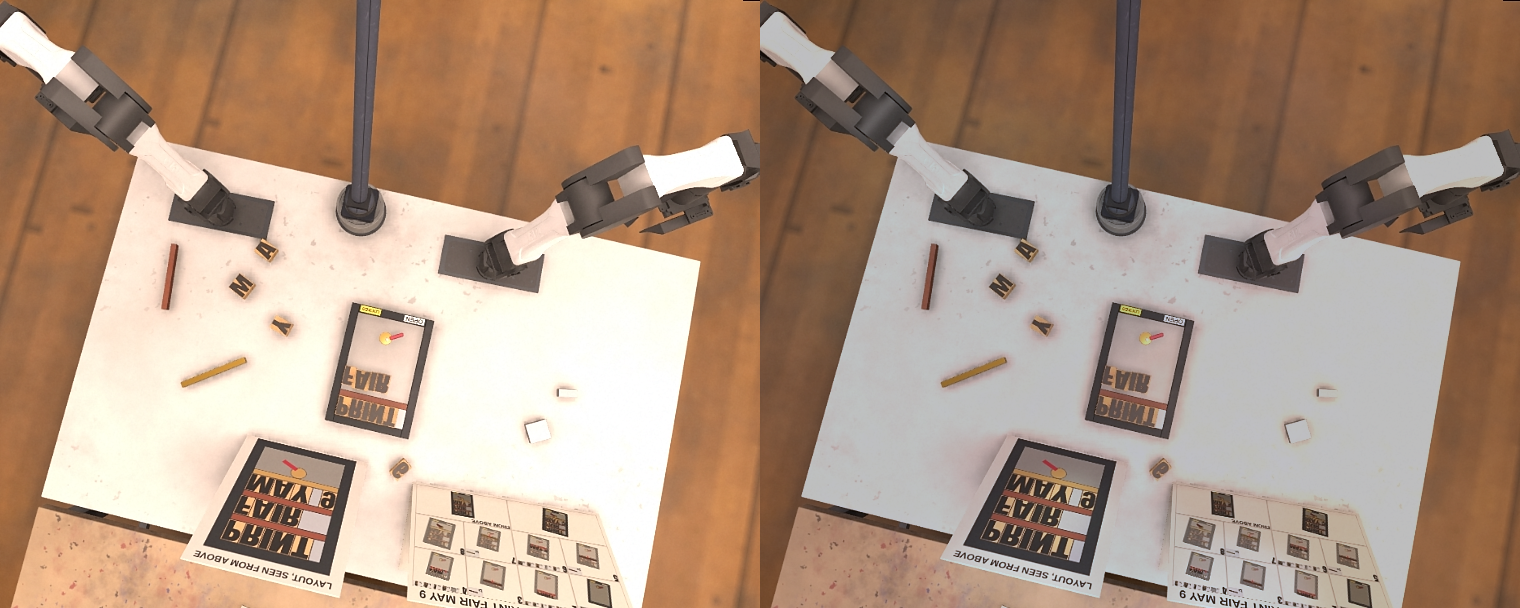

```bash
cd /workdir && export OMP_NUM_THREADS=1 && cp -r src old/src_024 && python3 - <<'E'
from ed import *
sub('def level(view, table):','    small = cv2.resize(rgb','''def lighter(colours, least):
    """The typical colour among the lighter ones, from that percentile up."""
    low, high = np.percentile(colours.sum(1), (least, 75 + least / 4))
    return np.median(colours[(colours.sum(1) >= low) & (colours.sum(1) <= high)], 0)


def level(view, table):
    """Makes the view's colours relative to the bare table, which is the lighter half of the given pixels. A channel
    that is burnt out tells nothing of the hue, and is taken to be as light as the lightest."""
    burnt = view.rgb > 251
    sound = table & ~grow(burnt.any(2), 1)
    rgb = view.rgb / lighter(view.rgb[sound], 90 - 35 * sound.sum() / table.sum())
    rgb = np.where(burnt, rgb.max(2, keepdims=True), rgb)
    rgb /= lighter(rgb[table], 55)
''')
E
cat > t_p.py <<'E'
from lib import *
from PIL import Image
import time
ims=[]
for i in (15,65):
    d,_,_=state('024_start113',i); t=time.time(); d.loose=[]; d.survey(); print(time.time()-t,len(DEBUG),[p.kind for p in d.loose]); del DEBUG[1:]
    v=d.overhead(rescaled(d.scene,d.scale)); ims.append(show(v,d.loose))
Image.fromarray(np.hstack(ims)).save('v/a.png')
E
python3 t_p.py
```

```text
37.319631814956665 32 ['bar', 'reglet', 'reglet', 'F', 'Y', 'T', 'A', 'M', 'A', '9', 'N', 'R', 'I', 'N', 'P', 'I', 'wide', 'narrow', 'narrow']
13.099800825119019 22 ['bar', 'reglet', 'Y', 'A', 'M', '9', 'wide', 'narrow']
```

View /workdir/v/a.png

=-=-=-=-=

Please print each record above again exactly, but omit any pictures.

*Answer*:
```bash
cd /workdir && export OMP_NUM_THREADS=1 && cp -r src old/src_024 && python3 - <<'E'
from ed import *
sub('def level(view, table):','    small = cv2.resize(rgb','''def lighter(colours, least):
    """The typical colour among the lighter ones, from that percentile up."""
    low, high = np.percentile(colours.sum(1), (least, 75 + least / 4))
    return np.median(colours[(colours.sum(1) >= low) & (colours.sum(1) <= high)], 0)


def level(view, table):
    """Makes the view's colours relative to the bare table, which is the lighter half of the given pixels. A channel
    that is burnt out tells nothing of the hue, and is taken to be as light as the lightest."""
    burnt = view.rgb > 251
    sound = table & ~grow(burnt.any(2), 1)
    rgb = view.rgb / lighter(view.rgb[sound], 90 - 35 * sound.sum() / table.sum())
    rgb = np.where(burnt, rgb.max(2, keepdims=True), rgb)
    rgb /= lighter(rgb[table], 55)
''')
E
cat > t_p.py <<'E'
from lib import *
from PIL import Image
import time
ims=[]
for i in (15,65):
    d,_,_=state('024_start113',i); t=time.time(); d.loose=[]; d.survey(); print(time.time()-t,len(DEBUG),[p.kind for p in d.loose]); del DEBUG[1:]
    v=d.overhead(rescaled(d.scene,d.scale)); ims.append(show(v,d.loose))
Image.fromarray(np.hstack(ims)).save('v/a.png')
E
python3 t_p.py
```

```text
37.319631814956665 32 ['bar', 'reglet', 'reglet', 'F', 'Y', 'T', 'A', 'M', 'A', '9', 'N', 'R', 'I', 'N', 'P', 'I', 'wide', 'narrow', 'narrow']
13.099800825119019 22 ['bar', 'reglet', 'Y', 'A', 'M', '9', 'wide', 'narrow']
```

View /workdir/v/a.png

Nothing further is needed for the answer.